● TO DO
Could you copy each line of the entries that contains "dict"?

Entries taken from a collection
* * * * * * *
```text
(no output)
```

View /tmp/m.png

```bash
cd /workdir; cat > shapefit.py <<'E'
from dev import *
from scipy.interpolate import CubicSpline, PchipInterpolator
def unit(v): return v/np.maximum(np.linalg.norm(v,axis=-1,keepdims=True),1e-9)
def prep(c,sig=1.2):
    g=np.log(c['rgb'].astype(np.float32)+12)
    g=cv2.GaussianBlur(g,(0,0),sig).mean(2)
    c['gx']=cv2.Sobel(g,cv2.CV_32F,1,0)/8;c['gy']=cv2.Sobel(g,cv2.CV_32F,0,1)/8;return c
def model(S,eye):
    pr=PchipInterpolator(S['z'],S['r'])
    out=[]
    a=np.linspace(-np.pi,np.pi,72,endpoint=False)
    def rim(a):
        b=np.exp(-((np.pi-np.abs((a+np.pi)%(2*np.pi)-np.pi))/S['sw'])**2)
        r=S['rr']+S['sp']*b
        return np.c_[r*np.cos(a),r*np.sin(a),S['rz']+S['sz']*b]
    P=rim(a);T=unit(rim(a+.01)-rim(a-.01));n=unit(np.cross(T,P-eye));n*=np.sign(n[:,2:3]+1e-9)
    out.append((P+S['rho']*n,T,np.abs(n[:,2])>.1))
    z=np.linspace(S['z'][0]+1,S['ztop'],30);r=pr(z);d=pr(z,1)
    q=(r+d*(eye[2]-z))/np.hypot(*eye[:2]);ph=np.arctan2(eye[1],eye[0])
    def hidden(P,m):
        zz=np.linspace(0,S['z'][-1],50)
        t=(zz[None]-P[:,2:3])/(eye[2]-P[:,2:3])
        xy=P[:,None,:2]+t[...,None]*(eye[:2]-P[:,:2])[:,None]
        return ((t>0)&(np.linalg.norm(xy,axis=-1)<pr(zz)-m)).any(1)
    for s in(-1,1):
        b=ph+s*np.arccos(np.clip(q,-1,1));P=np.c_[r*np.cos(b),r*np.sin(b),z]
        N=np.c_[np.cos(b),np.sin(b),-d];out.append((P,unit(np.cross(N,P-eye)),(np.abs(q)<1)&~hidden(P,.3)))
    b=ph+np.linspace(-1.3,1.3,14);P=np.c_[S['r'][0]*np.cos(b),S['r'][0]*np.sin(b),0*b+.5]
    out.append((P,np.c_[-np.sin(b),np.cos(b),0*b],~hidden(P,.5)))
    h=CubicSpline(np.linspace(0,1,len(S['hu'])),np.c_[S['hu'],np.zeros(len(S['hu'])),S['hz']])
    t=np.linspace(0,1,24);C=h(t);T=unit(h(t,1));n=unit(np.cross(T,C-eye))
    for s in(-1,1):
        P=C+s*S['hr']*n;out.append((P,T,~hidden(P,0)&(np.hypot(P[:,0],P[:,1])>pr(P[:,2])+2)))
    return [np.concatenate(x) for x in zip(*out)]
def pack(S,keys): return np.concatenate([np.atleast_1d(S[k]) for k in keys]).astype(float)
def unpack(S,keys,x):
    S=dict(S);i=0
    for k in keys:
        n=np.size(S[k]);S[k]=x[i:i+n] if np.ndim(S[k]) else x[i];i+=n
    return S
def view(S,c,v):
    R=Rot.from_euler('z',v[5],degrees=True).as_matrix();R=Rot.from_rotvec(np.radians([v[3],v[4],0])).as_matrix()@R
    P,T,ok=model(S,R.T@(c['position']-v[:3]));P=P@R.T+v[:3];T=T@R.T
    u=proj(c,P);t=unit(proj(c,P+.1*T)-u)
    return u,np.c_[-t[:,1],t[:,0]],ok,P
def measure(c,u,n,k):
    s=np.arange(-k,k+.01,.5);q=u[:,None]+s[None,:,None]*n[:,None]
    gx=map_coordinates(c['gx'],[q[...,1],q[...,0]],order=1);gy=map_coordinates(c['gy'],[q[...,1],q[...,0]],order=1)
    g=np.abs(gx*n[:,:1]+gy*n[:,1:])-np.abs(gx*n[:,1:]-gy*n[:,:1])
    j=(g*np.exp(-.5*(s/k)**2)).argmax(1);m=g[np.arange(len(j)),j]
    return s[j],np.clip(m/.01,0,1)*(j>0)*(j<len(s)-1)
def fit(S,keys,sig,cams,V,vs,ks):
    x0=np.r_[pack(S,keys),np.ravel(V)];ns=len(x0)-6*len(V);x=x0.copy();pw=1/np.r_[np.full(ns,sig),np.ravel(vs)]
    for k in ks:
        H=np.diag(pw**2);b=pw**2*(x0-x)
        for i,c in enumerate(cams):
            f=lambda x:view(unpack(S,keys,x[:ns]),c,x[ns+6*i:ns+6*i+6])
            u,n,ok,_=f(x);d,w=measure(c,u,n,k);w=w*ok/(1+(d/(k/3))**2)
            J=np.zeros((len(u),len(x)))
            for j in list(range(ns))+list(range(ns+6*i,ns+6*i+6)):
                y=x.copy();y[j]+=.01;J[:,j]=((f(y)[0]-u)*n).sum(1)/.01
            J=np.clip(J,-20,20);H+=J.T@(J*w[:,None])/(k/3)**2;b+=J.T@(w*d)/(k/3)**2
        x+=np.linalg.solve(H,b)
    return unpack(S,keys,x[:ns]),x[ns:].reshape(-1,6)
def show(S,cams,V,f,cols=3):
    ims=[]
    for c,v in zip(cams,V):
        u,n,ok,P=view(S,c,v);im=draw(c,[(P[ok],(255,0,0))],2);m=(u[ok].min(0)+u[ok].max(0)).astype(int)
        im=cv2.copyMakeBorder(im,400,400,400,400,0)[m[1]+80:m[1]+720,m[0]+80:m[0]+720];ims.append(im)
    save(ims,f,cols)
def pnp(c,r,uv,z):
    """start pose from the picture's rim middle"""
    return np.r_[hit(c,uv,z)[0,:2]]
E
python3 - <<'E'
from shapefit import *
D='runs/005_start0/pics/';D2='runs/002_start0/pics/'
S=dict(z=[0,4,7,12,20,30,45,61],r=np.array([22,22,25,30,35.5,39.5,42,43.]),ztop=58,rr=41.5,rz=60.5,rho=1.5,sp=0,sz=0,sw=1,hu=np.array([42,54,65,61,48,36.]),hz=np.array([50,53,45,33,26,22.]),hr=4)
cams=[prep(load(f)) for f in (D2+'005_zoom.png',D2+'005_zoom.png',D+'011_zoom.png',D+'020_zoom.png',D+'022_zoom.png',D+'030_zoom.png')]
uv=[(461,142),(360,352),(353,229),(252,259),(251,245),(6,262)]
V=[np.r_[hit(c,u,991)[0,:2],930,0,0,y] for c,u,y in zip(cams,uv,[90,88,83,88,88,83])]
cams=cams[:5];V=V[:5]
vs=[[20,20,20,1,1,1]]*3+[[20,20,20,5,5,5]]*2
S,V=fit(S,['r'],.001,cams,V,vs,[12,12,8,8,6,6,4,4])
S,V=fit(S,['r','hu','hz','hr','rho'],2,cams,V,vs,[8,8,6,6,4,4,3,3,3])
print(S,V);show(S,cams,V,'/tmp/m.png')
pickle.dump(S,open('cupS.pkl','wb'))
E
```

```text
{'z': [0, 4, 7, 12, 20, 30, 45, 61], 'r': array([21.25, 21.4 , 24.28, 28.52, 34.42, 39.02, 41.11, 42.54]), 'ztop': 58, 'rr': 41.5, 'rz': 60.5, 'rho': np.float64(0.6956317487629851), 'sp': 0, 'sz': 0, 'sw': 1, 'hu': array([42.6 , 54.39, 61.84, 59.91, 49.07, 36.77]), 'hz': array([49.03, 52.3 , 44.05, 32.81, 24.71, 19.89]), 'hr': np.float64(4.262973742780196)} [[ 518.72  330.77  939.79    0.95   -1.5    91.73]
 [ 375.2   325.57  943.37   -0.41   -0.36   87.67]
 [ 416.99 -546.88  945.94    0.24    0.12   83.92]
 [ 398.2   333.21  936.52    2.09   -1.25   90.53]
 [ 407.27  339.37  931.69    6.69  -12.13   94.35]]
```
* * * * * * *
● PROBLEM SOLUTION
    S=dict(S);i=0
S=dict(z=[0,4,7,12,20,30,45,61],r=np.array([22,22,25,30,35.5,39.5,42,43.]),ztop=58,rr=41.5,rz=60.5,rho=1.5,sp=0,sz=0,sw=1,hu=np.array([42,54,65,61,48,36.]),hz=np.array([50,53,45,33,26,22.]),hr=4)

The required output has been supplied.